Critique is not a negative term that refers to opposition to the norm. In Kantian terms it's understanding of the formal conditions for understanding, practical action, and judgments of taste. It is the questioning of assumptions from which a research starts, whether they be theological or scientific-empirical assumptions. Empirical research approaches knowledge as facts discoverable through application of theory and method and ignores the possibilities of these facts being constructed by theories and methods. The studies of information that are construed as studies of empirical entities erase the conditions of knowledge production, of understanding that information is not the essence of some substance (as wax is the essence of candle).

It is important to question dogmatically derived assertions and critique the powers of expression. These powers are manifested in the formal arrangement of materials as well as in statements (form and content of expressions). Preventing dogmatism is the orientation of critical analysis.

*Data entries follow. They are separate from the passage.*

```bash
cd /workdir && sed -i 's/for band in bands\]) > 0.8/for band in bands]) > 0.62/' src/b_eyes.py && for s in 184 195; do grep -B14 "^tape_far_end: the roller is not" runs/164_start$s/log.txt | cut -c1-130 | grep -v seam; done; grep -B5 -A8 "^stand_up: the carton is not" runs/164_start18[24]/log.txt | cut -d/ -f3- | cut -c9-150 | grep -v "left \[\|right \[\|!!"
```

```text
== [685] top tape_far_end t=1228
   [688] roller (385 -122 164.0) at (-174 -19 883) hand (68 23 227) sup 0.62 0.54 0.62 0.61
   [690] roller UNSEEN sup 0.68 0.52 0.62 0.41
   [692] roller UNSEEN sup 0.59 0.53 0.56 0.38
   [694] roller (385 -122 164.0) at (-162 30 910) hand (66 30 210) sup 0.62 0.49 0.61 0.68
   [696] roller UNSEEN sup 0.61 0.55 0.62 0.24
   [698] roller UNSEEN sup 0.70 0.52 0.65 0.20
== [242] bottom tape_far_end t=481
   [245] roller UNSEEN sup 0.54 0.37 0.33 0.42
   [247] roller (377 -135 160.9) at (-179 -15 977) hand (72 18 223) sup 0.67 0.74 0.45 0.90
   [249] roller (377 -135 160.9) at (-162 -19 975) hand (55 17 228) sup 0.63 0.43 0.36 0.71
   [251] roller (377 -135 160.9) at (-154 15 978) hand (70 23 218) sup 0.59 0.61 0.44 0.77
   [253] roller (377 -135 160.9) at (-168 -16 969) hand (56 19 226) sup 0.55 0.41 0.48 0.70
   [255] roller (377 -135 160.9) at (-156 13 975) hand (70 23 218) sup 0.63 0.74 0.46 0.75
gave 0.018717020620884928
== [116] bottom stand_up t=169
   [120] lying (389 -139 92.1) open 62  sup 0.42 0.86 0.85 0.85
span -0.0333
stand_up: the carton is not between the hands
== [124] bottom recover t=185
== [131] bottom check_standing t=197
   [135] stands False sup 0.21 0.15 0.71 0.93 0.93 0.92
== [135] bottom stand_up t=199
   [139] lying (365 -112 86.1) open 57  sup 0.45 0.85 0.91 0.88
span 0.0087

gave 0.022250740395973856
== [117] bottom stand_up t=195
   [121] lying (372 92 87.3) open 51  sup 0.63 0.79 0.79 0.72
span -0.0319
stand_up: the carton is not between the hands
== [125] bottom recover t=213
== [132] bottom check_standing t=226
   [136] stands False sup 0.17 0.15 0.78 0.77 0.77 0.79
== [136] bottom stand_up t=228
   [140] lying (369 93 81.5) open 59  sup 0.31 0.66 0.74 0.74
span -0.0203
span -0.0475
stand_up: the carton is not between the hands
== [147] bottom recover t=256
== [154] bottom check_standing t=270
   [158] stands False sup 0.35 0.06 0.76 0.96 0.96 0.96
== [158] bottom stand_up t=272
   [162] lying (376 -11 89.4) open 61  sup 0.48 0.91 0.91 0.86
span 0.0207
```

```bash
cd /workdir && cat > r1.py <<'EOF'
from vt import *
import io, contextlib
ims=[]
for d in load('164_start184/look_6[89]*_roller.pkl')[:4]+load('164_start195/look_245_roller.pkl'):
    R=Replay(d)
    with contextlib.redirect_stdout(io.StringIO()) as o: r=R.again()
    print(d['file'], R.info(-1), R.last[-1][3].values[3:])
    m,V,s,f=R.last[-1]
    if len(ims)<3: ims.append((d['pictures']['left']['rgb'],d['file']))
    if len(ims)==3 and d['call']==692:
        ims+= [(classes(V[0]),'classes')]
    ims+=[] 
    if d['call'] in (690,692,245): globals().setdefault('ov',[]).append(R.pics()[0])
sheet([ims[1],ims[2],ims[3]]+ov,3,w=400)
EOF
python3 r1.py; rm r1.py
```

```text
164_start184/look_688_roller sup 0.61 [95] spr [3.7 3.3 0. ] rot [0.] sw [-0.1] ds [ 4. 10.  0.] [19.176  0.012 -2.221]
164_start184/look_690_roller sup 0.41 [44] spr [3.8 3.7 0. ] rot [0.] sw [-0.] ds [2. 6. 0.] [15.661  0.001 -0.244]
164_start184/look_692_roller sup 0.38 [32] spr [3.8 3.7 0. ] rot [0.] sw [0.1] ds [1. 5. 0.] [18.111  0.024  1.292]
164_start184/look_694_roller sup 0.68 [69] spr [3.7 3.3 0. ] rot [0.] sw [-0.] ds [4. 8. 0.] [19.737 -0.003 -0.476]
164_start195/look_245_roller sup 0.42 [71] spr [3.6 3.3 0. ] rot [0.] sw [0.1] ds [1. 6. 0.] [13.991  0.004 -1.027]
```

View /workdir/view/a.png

The modern epistemology of systems emerged as the development of classifications. In various classifications individuals are seen as representatives of classes arranged by a system. Systems often ignore the historical development of individuals. Such synchronic identities may be called 'individuals', while historically determined measures may be called 'singularities'. The political struggle is often confined to the struggle for the rights of certain individuals as seen in terms of classes sanctioned by the reigning state (race or gender). To overcome dogmatism and ideologies, we should view identities as singularities and allow such singularities challenge the world and question conditions and re-define the terms of their existence.

"The ideal of critique, however, is not toward simply being granted identity within the norm's grammar and logic of recognition and representation, but rather, toward justice, that is toward all beings being considered as equal, each according to the terms of its specific singularity, as well as its in-common being."